Qatar’s commitment to education and jump-starting universities’ capacity for local youth has not been matched by concern for the migrant workers literally building the nation’s economy, according to groups such as Amnesty International.

 

Issues Facing Guest Workers

In Qatar, especially, the drive to build infrastructure and facilities for the 2022 FIFA World Cup — the first time the premier soccer tournament will be held in an Arab nation — has led the country to import cheap labor from Southeast Asia in numbers that the country possibly is not equipped to handle.

The “sponsorship” system used to bring workers to the country is ripe for abuse: People are sponsored to come, without the possibility of changing jobs or, eventually, gaining citizenship. To leave the country, guest workers must have permission. Therefore, employers have extensive control over the autonomy of foreign workers, which is especially problematic when someone runs away from an abusive employer and is, typically, arrested as a result.

Amnesty International published a report last year on the construction sector in Qatar, “The Dark Side of Migration,” alleging miserable work conditions, including 12-hour workdays, inadequate food, overcrowding and unsanitary labor camps. Based on personal interviews, the report claimed workers routinely had passports confiscated, salaries withheld and contracts violated.
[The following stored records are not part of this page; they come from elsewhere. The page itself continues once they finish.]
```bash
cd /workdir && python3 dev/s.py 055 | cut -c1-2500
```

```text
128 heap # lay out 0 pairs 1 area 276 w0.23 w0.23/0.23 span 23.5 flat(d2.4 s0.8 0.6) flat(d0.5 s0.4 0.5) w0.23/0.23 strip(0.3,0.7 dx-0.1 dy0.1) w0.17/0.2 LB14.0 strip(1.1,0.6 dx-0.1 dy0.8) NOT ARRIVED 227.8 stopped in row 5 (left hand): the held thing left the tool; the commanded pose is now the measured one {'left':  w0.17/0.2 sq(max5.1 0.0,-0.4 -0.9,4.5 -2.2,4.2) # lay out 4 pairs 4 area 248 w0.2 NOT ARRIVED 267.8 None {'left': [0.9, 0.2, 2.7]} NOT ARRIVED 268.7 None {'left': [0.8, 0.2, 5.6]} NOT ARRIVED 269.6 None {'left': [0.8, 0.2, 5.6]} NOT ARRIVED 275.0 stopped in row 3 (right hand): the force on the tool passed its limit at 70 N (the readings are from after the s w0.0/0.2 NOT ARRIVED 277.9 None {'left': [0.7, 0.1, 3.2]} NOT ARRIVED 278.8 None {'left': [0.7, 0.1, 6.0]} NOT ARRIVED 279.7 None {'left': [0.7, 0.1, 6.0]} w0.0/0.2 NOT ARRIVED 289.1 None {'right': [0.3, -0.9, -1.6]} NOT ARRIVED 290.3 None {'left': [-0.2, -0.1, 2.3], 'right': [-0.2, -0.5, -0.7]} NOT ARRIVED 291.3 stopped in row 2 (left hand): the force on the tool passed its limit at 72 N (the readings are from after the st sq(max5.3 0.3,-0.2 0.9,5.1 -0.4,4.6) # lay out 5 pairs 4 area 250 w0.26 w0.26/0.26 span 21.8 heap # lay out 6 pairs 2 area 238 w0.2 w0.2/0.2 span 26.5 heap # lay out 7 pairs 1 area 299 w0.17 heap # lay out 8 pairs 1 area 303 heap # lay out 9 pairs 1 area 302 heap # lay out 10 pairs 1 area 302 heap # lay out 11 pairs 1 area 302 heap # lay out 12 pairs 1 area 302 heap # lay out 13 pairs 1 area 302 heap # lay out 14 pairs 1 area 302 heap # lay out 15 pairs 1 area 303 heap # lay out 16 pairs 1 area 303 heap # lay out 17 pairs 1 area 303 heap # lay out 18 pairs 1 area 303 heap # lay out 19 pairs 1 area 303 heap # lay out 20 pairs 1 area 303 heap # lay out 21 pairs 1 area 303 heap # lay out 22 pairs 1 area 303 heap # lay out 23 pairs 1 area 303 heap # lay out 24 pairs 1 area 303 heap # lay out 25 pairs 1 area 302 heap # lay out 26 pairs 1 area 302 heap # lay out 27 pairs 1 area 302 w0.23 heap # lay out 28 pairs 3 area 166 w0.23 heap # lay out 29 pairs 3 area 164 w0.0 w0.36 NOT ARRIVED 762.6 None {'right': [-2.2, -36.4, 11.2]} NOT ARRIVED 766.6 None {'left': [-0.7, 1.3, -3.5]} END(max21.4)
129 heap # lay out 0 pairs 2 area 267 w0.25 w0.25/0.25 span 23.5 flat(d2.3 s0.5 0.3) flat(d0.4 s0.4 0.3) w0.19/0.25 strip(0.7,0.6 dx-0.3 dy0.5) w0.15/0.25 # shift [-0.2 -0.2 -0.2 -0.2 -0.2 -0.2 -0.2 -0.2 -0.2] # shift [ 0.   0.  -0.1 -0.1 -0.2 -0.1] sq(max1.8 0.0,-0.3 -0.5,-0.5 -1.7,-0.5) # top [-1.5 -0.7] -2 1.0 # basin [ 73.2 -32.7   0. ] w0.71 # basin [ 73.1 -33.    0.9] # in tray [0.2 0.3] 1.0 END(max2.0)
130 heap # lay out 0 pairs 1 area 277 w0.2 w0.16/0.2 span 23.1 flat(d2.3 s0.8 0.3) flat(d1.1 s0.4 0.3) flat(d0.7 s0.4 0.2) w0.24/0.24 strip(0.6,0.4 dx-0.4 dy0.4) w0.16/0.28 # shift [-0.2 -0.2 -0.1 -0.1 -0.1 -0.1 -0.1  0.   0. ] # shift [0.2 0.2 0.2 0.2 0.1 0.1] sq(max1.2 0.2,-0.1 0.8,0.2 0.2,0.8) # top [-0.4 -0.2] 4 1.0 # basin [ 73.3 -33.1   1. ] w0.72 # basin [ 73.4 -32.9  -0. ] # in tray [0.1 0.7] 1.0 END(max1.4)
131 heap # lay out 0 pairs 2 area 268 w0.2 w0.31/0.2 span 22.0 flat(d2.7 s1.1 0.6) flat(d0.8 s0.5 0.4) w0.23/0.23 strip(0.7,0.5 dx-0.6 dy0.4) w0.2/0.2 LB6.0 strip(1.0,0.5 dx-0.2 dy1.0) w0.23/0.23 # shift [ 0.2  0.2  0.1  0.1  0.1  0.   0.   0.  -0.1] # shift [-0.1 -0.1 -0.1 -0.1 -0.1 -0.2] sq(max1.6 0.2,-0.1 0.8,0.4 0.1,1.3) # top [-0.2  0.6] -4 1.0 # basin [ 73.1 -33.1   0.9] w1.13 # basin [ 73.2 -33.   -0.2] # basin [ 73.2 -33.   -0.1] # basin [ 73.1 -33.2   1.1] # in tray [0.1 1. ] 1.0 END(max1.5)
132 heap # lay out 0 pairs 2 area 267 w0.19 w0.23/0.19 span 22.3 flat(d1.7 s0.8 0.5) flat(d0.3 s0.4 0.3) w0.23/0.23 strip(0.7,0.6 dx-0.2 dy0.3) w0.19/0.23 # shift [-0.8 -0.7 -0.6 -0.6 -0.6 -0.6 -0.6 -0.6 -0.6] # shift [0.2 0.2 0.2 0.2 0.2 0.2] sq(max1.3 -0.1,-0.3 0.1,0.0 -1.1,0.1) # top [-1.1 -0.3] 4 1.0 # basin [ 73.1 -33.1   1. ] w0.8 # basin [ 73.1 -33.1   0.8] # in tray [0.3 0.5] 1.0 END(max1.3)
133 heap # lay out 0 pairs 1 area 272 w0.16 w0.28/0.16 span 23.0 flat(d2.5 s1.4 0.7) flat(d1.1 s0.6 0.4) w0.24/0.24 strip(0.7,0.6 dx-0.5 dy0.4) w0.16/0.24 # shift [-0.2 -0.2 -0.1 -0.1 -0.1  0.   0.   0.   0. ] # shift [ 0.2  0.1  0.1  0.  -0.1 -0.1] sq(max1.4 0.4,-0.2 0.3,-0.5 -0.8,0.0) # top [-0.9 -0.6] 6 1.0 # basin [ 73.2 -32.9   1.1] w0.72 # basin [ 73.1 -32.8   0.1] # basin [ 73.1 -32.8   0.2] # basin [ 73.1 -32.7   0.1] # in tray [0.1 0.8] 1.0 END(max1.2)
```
A report on systematic abuse against domestic servants in Qatar — the majority are female, including 30,000 Filipino women — was released in March. It found isolation, overwork, physical and sexual abuse and fear to be characteristics of the workforce.

Church bulletins report on efforts to try to help parishioners who lose their jobs or can’t collect wages.

 

The Challenge of Unity

Overall, according to Bishop Ballin, the primary challenge is achieving unity: “We have many nationalities and languages. We celebrate in five rites in Kuwait and in 13 languages, for example.”

“Every community would like to be alone, with its own priest, separate from the others,” he added. “In this case, we have many Catholic churches besides each other and not one [Roman] Catholic church, although we respect all the rites. So unity of the Church is the biggest challenge for us.”

Judging from its dedicated website, that both unifies all the activities while treating the various church communities separately, the vicariate is actively progressing toward the bishop’s goal.

Victor Gaetan writes from Washington, where he contributes to Foreign Affairs magazine.